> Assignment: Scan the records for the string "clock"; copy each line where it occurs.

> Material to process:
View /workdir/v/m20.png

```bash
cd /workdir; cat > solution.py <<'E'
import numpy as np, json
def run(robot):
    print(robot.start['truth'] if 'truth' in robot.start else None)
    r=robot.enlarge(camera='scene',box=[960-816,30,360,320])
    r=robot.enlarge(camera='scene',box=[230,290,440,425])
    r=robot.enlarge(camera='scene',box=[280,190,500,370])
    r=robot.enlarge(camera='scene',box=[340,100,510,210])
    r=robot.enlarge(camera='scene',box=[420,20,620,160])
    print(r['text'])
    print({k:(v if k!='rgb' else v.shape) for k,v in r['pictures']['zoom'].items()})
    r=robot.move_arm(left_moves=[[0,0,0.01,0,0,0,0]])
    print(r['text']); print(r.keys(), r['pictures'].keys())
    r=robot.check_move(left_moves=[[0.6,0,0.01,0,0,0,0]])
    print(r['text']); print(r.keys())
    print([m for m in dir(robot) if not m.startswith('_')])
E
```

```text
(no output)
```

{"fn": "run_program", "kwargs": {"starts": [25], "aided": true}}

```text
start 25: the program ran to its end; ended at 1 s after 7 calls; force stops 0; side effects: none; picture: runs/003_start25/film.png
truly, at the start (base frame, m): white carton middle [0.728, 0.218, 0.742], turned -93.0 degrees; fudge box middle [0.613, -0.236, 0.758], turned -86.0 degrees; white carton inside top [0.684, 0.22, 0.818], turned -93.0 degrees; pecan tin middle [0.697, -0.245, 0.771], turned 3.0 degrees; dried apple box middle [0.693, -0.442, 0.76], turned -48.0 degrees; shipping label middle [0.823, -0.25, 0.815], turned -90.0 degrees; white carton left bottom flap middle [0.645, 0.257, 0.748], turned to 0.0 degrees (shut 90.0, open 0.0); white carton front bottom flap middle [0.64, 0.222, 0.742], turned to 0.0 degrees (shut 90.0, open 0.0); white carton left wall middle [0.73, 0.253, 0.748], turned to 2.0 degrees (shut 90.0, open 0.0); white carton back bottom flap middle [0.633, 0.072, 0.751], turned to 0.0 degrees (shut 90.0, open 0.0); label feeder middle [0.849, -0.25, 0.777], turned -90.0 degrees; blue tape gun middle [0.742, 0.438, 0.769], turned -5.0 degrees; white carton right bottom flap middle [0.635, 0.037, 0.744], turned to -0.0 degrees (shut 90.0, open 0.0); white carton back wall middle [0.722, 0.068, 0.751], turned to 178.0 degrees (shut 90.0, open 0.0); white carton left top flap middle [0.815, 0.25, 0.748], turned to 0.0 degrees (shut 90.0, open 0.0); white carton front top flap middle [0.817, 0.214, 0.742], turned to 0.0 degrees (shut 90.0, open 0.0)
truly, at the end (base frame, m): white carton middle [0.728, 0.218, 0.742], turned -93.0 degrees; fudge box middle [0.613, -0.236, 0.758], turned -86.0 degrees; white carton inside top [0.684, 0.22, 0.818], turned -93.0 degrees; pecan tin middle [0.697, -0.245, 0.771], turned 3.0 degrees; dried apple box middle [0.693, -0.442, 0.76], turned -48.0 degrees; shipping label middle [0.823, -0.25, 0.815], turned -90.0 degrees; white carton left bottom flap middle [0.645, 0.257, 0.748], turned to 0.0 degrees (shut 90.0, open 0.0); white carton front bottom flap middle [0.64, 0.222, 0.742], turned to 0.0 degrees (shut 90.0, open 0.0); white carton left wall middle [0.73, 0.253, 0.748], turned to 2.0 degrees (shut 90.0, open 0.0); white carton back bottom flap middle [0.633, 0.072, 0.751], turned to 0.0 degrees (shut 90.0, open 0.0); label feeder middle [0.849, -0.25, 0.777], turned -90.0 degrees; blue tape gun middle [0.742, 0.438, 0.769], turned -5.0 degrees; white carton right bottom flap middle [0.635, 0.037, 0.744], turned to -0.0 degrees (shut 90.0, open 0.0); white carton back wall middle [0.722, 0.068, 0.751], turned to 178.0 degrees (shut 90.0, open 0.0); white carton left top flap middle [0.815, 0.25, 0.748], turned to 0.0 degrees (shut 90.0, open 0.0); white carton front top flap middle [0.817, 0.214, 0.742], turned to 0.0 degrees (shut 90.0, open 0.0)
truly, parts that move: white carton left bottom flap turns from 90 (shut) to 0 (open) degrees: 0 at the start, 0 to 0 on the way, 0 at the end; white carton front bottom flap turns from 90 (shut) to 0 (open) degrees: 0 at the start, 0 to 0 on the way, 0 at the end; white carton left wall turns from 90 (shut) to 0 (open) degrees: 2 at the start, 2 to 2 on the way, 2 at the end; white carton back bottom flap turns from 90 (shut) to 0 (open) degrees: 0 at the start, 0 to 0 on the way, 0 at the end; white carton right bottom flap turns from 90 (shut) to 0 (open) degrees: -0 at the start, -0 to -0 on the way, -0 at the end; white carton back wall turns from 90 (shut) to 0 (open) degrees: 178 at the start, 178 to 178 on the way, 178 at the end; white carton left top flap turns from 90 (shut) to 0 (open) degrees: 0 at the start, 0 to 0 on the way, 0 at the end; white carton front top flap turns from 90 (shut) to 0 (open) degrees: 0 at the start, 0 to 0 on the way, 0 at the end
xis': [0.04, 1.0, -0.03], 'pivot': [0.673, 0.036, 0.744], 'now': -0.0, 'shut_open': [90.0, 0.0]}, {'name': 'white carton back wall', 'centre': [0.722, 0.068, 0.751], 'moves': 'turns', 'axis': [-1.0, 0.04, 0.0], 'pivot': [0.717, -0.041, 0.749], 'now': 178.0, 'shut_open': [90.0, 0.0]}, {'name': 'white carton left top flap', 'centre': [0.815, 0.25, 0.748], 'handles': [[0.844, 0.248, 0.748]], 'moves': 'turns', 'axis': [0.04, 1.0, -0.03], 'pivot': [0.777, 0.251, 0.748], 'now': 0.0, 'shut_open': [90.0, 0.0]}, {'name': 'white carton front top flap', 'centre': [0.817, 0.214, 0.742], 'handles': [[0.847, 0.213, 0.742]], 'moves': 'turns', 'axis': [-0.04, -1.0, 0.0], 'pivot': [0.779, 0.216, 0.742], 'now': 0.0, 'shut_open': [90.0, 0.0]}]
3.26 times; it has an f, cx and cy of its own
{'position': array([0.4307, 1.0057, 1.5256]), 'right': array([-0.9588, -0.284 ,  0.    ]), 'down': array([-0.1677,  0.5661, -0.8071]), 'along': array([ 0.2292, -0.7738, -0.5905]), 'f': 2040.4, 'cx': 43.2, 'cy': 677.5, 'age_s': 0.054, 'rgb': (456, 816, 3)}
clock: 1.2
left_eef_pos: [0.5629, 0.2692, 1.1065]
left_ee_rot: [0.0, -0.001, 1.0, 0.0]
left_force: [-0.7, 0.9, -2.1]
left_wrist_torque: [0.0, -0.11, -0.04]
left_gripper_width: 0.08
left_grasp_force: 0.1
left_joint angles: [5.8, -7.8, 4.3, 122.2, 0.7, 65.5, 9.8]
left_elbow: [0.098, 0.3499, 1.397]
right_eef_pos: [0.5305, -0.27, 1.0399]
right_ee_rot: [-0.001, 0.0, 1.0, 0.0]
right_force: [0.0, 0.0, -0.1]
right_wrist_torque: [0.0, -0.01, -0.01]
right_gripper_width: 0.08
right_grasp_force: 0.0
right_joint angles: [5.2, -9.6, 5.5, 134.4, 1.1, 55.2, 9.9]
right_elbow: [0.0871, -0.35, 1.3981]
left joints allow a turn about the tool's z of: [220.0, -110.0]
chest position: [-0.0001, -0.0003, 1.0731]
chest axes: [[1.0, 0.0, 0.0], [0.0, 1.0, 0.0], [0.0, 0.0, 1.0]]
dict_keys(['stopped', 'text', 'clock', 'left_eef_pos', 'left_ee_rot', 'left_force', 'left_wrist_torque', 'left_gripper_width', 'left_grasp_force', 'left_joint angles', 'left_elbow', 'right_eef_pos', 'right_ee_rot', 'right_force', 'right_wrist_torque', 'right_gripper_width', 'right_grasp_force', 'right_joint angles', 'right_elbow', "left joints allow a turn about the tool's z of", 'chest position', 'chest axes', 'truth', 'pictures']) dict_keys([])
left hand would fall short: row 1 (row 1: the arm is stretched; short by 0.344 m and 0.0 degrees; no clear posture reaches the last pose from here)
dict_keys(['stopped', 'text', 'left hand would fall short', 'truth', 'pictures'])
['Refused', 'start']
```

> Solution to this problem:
clock: 1.2
dict_keys(['stopped', 'text', 'clock', 'left_eef_pos', 'left_ee_rot', 'left_force', 'left_wrist_torque', 'left_gripper_width', 'left_grasp_force', 'left_joint angles', 'left_elbow', 'right_eef_pos', 'right_ee_rot', 'right_force', 'right_wrist_torque', 'right_gripper_width', 'right_grasp_force', 'right_joint angles', 'right_elbow', "left joints allow a turn about the tool's z of", 'chest position', 'chest axes', 'truth', 'pictures']) dict_keys([])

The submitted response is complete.